2 de septiembre 2002 - 00:00

La encuesta sociopolítica requiere adaptación a la crisis

La encuesta sociopolítica requiere adaptación a la crisis
La estructura de la sociedad argentina, desde el punto de vista de los ingresos, muestra un fuerte cambio en los últimos años, donde el importante deterioro de los indicadores es la principal característica. Esto se refleja en la expansión de la base de la pirámide poblacional. Es decir que aumentó la cantidad de personas de bajos ingresos. Pero además cayó su altura, reflejando no sólo una mayor concentración sino una distribución del ingreso aun más desigual. Antes, la pirámide tenía una forma tipo romboidal, donde la clase media representaba cerca de 50% del total. Ahora pasó a una figura clásica piramidal de baja altura, donde esa clase media representa menos de 30% del total (en televisión, para brindar exactitud, las pirámides deformadas se reflejaron en rectángulos para facilitar la visión).

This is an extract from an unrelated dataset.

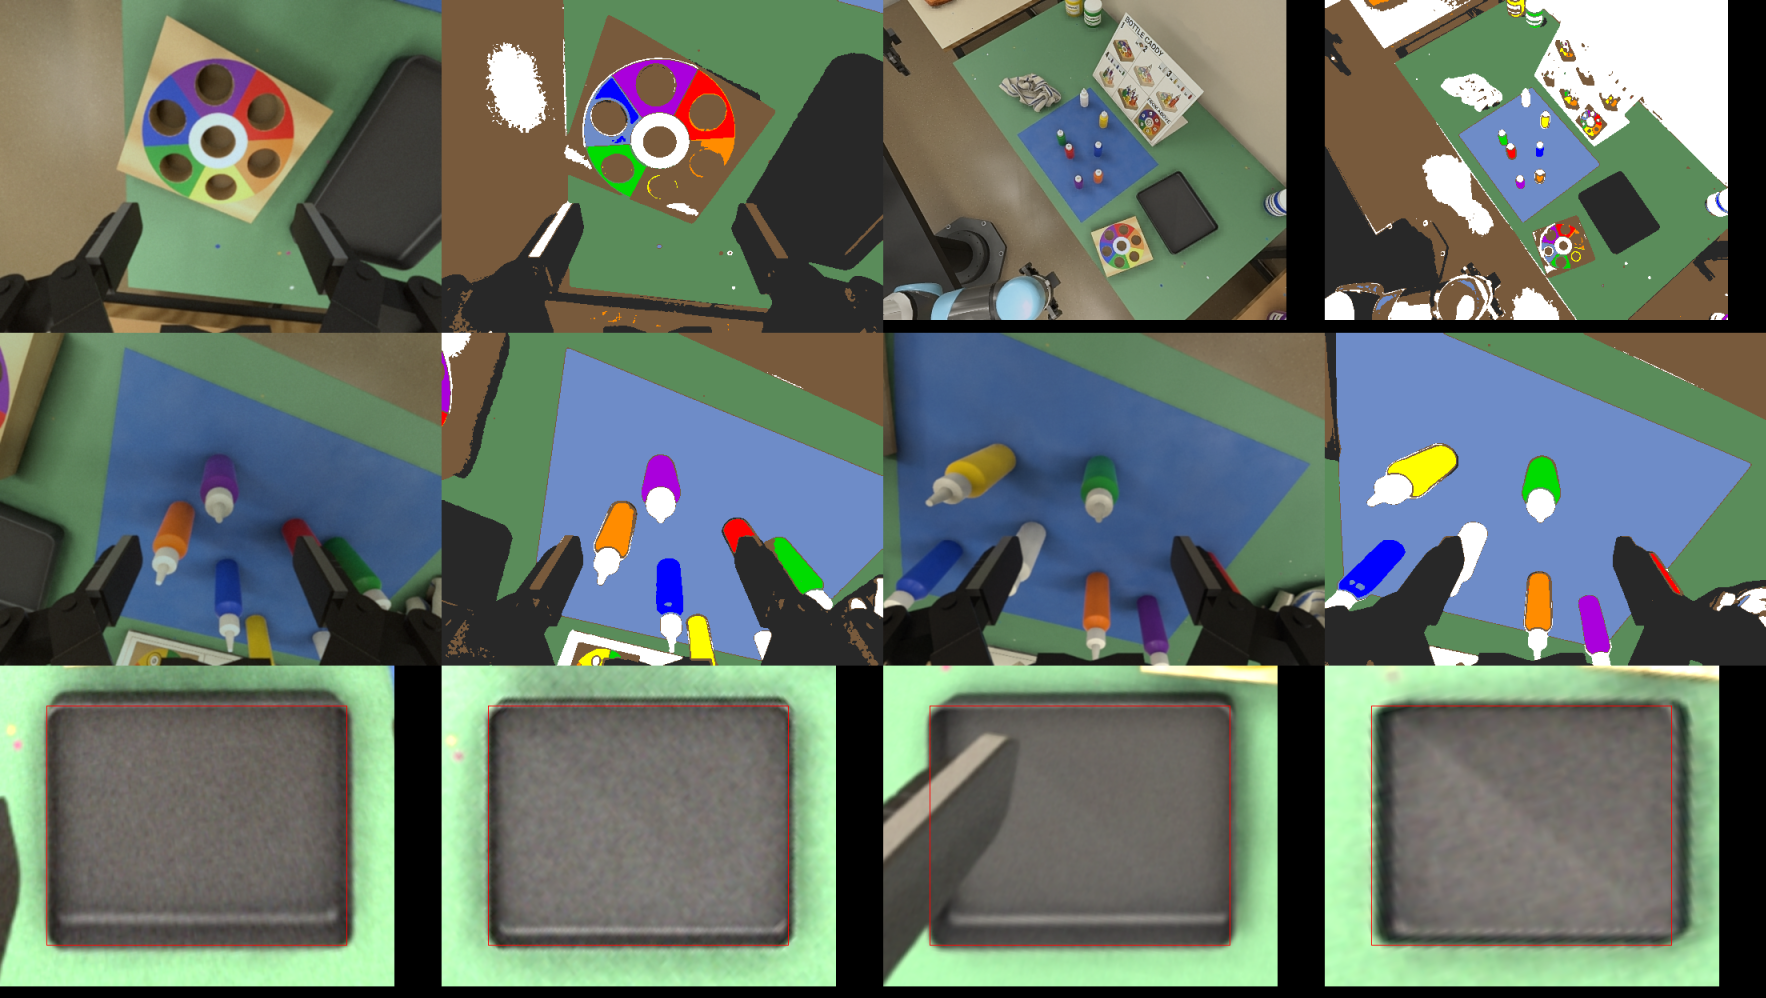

• Esos cambios han llevado a los especialistas a reformular los criterios para segmentar a la población en función de sus ingresos. Porque las metodologías tradicionales combinan tres variables: ingreso-educación-bienes. Hoy en día, hasta se soslaya incluso el nivel de ingreso y se ponderan variables como el nivel de educación, tipo de ocupación, tipo de bienes en el hogar y posesión de ve hículo. do:

• En un intento por construir la estructura poblacional por nivel socioeconómico -en función de su percepción de ingresos-, se tomaron como base los datos provenientes de la Encuesta Permanente de Hogares (EPH) que realizó el INDEC, en mayo de 1990 y 2002. Pero, como esta encuesta releva 27.000 hogares de los 28 principales conglomerados urbanos (las capitales provinciales y algunas ciudades importantes como B. Blanca o Concordia), quedan fuera del sondeo las ciudades más pequeñas y las poblaciones rurales, aquellas que viven en ciudades de menos 2.000 habitantes.

•Extensión

• Utilizando los criterios de la Secretaría de Programación Económica y Regional del Ministerio de Economía, se extendieron los resultados de la EPH al total de la población del país. De este modo surge la cantidad de personas desempleadas y subocupadas.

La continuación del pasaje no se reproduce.